Confessions of an Entrepreneur
How I won and what I lost - greed, misery, and a house on a hill
Confession 1: What
When you pitch your startup in Silicon Valley, your personal story must demonstrate how everything in your life led you to this very moment, showing that you are singularly capable of bringing this exciting and novel idea to fruition. The entrepreneur disrupting the sneaker industry says, “I recall my struggles tying shoes at four years old…” and documents the frustrations he felt throughout his life regarding the lack of shoe machine-washability, how his shoes hindered him in his athletic career, how he came to realize that everything—athleticism, innovation, space travel, the very essence of human wellbeing—comes down to shoes. And he is out to fix that.
I told such a story about my own startup, like everyone else. I started a healthcare technology company in 2015, which would allegedly revolutionize the quality of healthcare in our country, a mission, I said, born of the years I had spent struggling with chronic health issues. My mother spent her career as a doctor and became disillusioned with the insurance-led rat race that the profession had become; my father is a computer scientist: how poetic that their daughter would start a healthcare technology company. You could call it fate?
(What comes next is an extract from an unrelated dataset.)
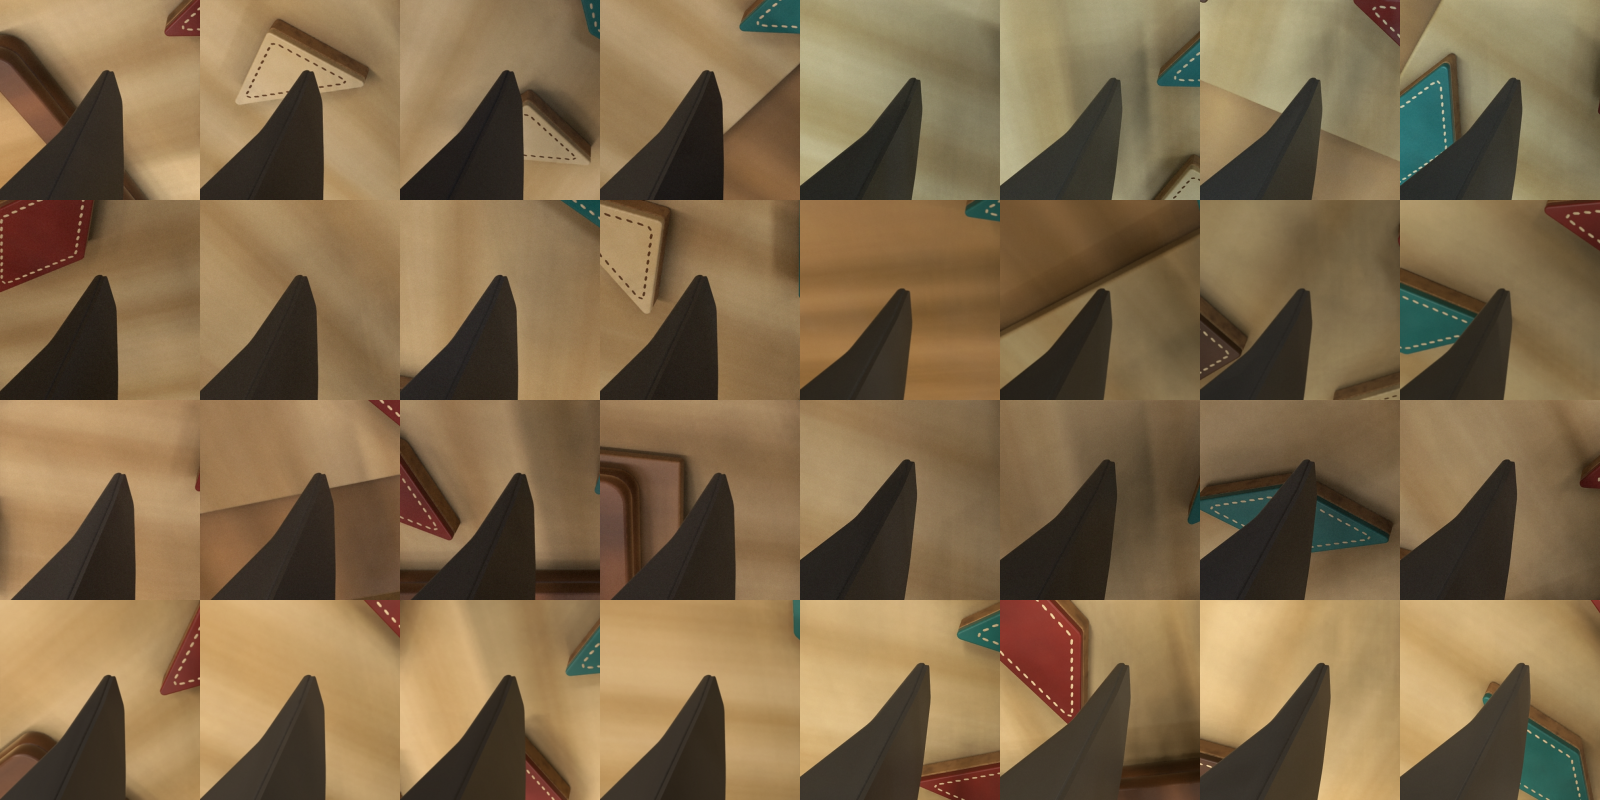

This is how I told it in pitch meetings, at networking events, on panels.
What we actually did, plainly, was provide a software tool for doctors to perform a required reporting task, sending metrics on their patient care to Medicare, the government healthcare program for the elderly. We basically offered a service like TurboTax to help people more easily do some government reporting, and there were plenty of established small businesses doing the same thing with more excel spreadsheets (the disruptees, if you will). My co-founder and I used to joke that the competitive advantage of our company was that it was way too boring for most entrepreneurs to even consider doing.
While I do think we did the government reporting fairly well, at least in the later years, we were pretty far from revolutionizing healthcare. Everyone needs to start somewhere, and that wasn’t what caused me so much angst. What grated against my conscience was the fact that I couldn’t just say what we did. What nagged at my brain stem was that we picked the business primarily because we thought it was a good business, but that wasn’t reason enough in Silicon Valley, and I felt compelled to bring my personal health and family lineage in to back up the story. My story was close enough to the truth that it could be called the truth, but I can’t call it truth because, after all, I didn’t believe it. I suppose, then, I would call it a lie.
Confession 2: Who
I remember during the first year of my startup, when my distaste for the whole game was beginning to emerge, sitting in an audience of founders listening to an adored investor, an older man with a deep crease between his eyes and a booming voice, speak about his favorite startup CEO. This CEO was ruthless about hard work, we were told. If this CEO saw an employee reading a newspaper in the office, he would rip it out of the employee’s hands and throw it out the window. I am certain that this CEO got very rich and made the investor very rich, otherwise we wouldn’t have been hearing about him. That it was a gray-haired man on stage and a newspaper featured in the story could have offered me some comfort that this advice might have been dated, or at least not absolute. But I did not feel any relief. Hearing the story, I felt a mixture of disdain for this dreadful CEO character and an overwhelming guilt that I couldn’t operate that way. The whole situation implied, given who was on stage and who was in the audience, that being hardcore and ruthless was the way someone becomes a winner in this place.
My character was the opposite of the archetypal Silicon Valley entrepreneur. I was risk averse, detail-oriented, introverted, allergic to exaggeration, introspective, highly sensitive to the emotions in the room, quick to take offense, and habitually scanning for danger. It quickly became clear to me that these traits were liabilities, beta characteristics that would get in the way of bold vision and ruthless pursuit, and they threatened to render me a failure while all the other valiant and strapping people in the audience around me rocketed forward in the race of life. Perversely, my unfitness for it all made me even more determined not to turn away from the icky scene, but rather to lean in, (and how that insidious phrase goaded me on). The goal posts had been set and I was in the game. I would show that I was a worthy competitor. I would show that I was the type of person that is talked about on stage.